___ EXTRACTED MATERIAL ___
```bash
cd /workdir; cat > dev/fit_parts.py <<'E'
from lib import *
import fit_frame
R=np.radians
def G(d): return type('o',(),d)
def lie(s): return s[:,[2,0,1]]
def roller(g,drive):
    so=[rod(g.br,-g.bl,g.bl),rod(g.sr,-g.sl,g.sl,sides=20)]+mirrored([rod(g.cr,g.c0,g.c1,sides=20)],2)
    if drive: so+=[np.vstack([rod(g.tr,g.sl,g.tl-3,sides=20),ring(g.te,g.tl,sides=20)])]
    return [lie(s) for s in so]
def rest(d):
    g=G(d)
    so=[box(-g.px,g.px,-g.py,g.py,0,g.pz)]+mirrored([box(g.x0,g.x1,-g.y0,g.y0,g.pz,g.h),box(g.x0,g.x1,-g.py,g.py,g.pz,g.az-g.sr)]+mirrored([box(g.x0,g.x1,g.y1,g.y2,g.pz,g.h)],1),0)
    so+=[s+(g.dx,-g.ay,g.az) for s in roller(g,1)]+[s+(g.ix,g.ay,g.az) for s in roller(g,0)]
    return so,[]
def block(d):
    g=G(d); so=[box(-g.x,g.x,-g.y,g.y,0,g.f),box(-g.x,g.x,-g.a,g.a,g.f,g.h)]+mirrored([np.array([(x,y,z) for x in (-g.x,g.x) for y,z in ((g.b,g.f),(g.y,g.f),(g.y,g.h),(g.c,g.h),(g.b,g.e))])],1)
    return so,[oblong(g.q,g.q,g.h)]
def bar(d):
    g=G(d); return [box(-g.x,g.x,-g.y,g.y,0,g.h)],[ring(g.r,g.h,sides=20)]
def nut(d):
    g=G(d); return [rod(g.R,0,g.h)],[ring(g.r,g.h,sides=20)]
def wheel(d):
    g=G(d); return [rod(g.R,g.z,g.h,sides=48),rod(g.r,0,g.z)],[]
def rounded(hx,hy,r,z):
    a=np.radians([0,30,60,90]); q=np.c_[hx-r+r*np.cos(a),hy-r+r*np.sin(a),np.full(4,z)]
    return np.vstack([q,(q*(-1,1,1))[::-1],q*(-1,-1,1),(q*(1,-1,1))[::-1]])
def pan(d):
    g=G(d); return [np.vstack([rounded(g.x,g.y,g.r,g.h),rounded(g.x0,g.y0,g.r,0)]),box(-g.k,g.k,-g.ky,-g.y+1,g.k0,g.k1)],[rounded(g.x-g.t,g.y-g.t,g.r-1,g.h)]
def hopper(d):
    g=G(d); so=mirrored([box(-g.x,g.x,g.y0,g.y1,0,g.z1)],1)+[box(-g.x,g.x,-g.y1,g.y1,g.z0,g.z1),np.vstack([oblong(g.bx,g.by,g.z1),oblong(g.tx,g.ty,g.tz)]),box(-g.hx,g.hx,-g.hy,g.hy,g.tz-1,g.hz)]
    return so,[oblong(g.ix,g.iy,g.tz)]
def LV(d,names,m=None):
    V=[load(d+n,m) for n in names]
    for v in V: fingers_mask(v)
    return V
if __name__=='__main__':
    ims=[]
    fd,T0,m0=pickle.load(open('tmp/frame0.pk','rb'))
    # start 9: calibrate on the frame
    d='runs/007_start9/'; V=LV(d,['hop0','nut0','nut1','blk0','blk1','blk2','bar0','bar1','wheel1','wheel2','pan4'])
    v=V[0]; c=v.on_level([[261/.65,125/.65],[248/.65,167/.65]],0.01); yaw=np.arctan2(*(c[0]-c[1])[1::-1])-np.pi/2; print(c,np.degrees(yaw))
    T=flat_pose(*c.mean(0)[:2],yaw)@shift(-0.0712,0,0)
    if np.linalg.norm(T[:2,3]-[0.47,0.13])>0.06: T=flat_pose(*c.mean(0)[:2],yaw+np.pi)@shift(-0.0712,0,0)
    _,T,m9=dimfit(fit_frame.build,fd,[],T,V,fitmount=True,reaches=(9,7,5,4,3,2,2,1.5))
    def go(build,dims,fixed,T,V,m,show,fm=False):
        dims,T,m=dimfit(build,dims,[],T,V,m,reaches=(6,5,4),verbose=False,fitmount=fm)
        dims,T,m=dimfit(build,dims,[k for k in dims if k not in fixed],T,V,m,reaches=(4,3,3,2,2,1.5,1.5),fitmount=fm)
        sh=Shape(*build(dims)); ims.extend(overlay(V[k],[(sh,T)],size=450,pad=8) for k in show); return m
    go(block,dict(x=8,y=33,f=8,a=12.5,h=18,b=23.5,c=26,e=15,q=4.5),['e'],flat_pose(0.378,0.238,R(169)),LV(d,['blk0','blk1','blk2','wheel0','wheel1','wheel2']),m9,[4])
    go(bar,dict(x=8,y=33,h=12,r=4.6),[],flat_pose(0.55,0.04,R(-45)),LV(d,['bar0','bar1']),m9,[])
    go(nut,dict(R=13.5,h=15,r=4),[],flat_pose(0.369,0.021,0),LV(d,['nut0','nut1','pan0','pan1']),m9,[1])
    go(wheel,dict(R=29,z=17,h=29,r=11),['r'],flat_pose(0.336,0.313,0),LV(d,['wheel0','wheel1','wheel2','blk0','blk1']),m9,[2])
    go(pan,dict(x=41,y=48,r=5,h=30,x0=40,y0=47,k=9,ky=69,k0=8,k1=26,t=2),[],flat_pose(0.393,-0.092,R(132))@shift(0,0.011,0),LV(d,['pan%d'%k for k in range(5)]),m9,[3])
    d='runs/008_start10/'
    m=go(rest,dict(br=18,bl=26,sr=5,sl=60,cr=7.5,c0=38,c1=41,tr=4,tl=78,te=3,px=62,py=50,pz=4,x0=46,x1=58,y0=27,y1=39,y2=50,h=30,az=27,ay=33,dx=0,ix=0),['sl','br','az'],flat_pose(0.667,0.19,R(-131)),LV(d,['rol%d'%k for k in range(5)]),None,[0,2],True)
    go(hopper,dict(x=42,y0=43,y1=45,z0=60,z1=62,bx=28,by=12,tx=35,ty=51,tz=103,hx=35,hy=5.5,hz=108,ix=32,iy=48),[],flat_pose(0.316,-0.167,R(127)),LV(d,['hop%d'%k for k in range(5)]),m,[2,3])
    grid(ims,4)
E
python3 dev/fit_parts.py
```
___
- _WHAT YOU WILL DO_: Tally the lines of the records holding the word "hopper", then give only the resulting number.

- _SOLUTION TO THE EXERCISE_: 2